Этот же свет окутывает лицо Линды каким-то удивительно нежным, ангельским сиянием.
– Что у тебя с рукой, Гордон?
– Пустяк. Ну что? Пошли домой?
– Дай-ка взглянуть.
Гордон неохотно позволяет ей рассмотреть пораненную руку.
Как только Гордон пришел в себя после поспешного бегства из «Зеркал», он отыскал уборную и промыл свои раны над раковиной. Смыв холодной водой запекшуюся корку крови на руке, он удивился тому, что порез на ладони гораздо меньше и не такой глубокий, каким казался. То, что он считал серьезной раной, в действительности было царапиной. Столько крови – и почти никакого увечья. Правда, порез все равно сильно болел, но уже совсем не так, как прежде, когда Гордон воображал, что его рука рассечена до кости.
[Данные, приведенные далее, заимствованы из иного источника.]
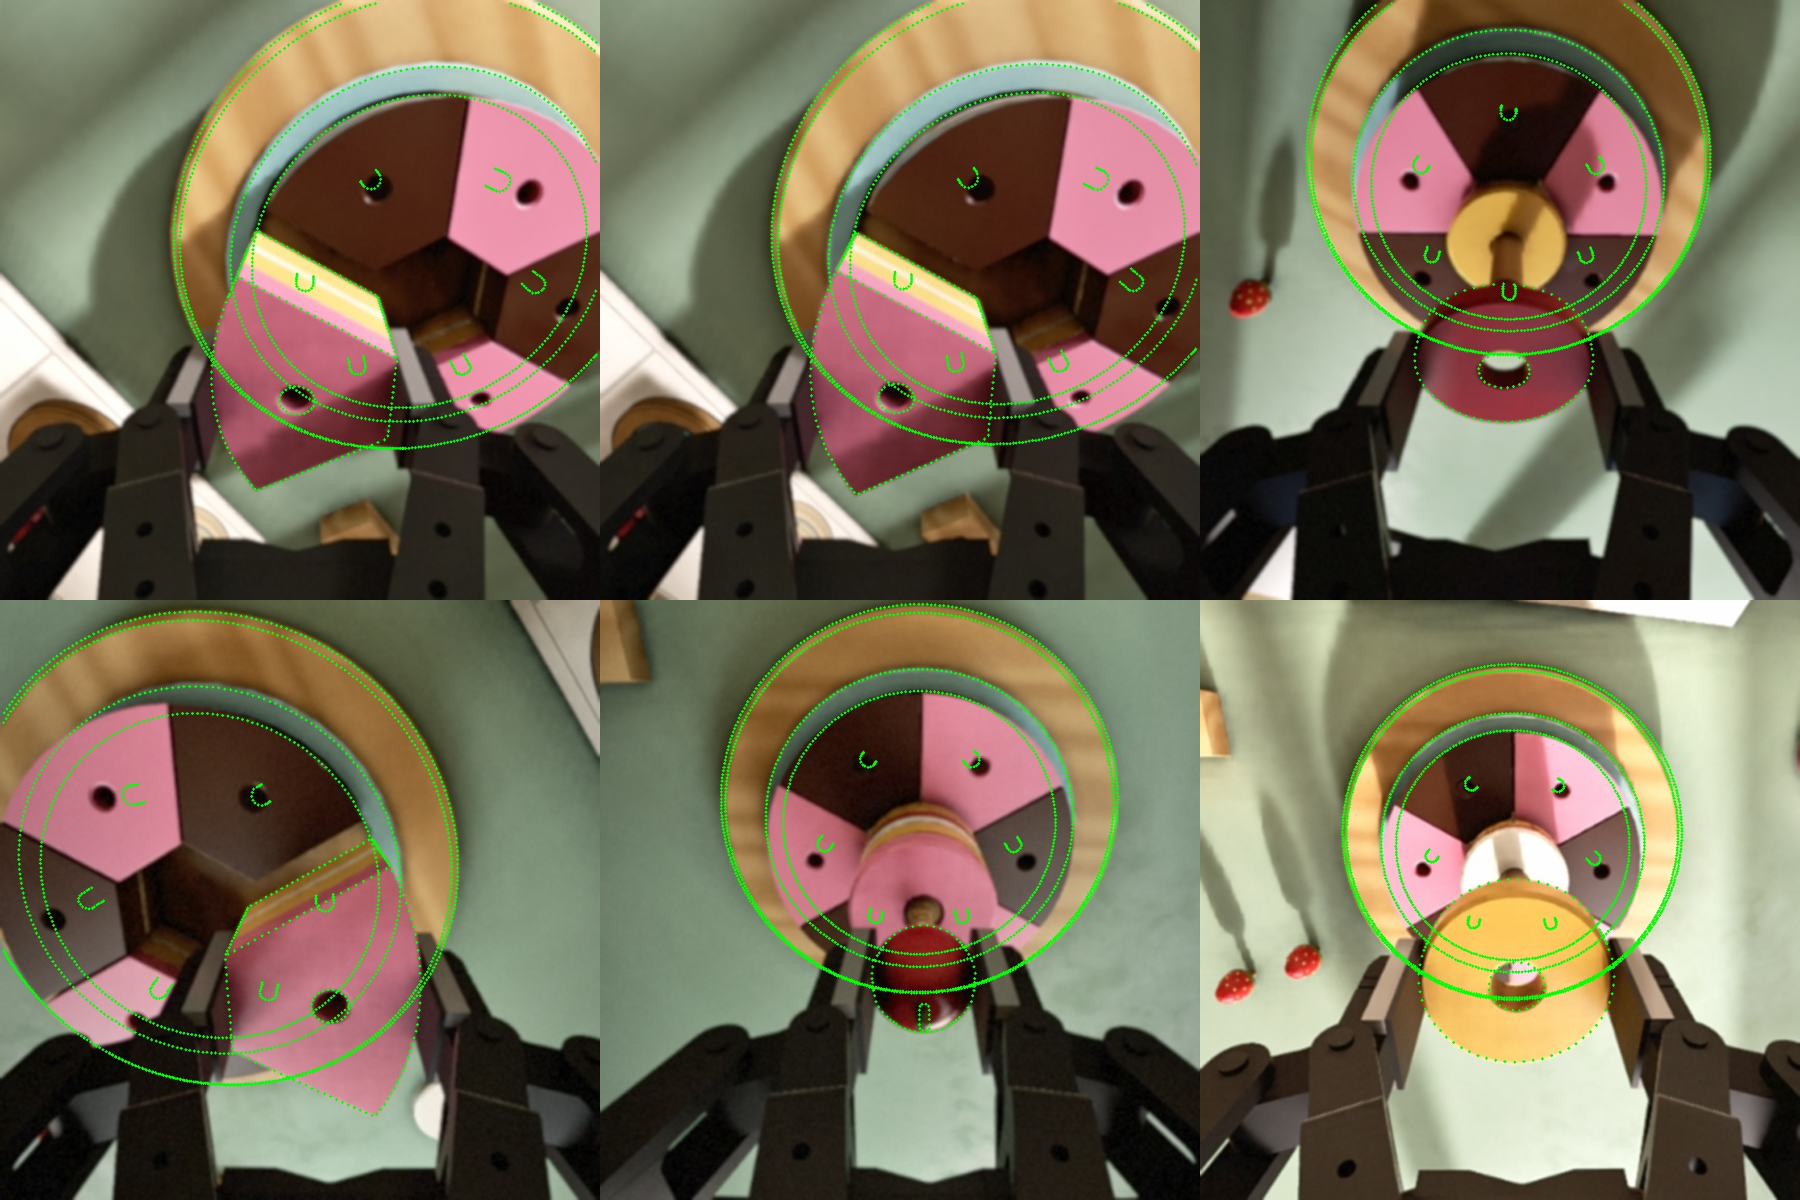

И тогда же, в уборной, перевязывая руку носовым платком и рассматривая царапину на веке в зеркале над раковиной, Гордон задался вопросом: а надо ли говорить Линде правду об этих порезах? Он отлично представлял себе ее реакцию, если он сообщит, что на него напала с оскорбленьями парочка подростков: «Ты хочешь сказать, что просто стоял и позволял им угрожать тебе? Этим двум соплякам? И ты не дал им сдачи? Ты позволил им говорить тебе всякие гадости и не ответил им как полагается?» Да, она бы на его месте именно так и сделала. Никто – даже берлингтон с заточенной карточкой «Дней» – не смог бы безнаказанно обидеть Линду Триветт, как это на своей шкуре узнал не один невежливый лавочник и не один болтливый зритель в кинотеатре. Можно не сомневаться, Линда встала бы на свою защиту, гордо вскинув голову, и задала бы берлингтонам такую словесную трепку, что тем мало не показалось бы. А может быть, она отпугнула бы их без слов, одним своим взглядом обратив в бегство. Эта яростная неукротимость и есть то качество Линды, которое Гордон больше всего в ней любит, которому больше всего завидует и которого больше всего боится.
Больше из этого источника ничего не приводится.